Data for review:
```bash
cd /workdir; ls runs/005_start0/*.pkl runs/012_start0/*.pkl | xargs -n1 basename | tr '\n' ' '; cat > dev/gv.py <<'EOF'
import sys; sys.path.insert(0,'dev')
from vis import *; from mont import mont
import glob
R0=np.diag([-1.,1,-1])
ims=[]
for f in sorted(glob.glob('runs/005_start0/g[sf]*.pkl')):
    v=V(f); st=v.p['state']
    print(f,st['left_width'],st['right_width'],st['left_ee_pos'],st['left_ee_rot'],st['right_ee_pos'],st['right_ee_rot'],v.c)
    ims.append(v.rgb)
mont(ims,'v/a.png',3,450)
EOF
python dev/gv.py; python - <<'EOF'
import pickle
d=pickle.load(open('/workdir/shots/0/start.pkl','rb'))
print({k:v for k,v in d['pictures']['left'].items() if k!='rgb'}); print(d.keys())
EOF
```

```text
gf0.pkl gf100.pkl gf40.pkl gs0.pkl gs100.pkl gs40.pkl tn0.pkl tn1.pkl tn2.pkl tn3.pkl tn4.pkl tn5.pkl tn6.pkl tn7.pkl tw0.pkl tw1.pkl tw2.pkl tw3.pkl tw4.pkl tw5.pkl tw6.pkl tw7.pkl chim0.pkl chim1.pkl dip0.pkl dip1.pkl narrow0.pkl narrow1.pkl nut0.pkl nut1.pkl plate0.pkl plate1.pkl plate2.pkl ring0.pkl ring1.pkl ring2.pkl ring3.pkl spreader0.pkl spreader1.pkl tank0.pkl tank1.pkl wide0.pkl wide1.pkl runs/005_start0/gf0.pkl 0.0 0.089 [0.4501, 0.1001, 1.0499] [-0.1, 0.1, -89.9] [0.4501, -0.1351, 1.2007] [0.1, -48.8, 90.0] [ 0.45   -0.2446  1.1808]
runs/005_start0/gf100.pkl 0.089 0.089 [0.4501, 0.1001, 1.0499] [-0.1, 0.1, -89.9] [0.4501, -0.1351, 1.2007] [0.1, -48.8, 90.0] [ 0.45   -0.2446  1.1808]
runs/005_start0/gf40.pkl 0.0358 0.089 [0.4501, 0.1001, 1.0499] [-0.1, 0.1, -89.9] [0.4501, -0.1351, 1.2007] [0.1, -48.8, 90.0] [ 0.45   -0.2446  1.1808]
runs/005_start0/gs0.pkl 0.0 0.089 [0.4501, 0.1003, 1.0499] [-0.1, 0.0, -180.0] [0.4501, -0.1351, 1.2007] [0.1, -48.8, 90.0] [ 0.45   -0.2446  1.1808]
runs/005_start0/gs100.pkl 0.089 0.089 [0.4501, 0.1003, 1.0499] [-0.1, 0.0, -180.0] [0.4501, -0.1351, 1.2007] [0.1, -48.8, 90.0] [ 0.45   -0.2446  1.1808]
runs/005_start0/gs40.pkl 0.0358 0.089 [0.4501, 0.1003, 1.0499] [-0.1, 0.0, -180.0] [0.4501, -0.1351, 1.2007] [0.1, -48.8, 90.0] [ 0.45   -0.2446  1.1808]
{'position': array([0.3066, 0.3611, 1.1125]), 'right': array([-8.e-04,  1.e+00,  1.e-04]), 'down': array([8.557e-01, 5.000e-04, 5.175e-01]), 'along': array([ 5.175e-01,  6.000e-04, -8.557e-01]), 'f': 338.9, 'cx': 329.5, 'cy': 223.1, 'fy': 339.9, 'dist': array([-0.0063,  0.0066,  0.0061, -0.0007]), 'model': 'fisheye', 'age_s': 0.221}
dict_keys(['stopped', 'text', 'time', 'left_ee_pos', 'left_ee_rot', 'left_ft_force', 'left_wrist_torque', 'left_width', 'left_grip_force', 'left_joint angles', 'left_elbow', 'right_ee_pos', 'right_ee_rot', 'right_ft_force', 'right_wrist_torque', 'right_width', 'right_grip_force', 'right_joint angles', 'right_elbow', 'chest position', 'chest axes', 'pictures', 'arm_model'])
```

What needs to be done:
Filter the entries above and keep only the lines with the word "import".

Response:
import sys; sys.path.insert(0,'dev')
from vis import *; from mont import mont
import glob
import pickle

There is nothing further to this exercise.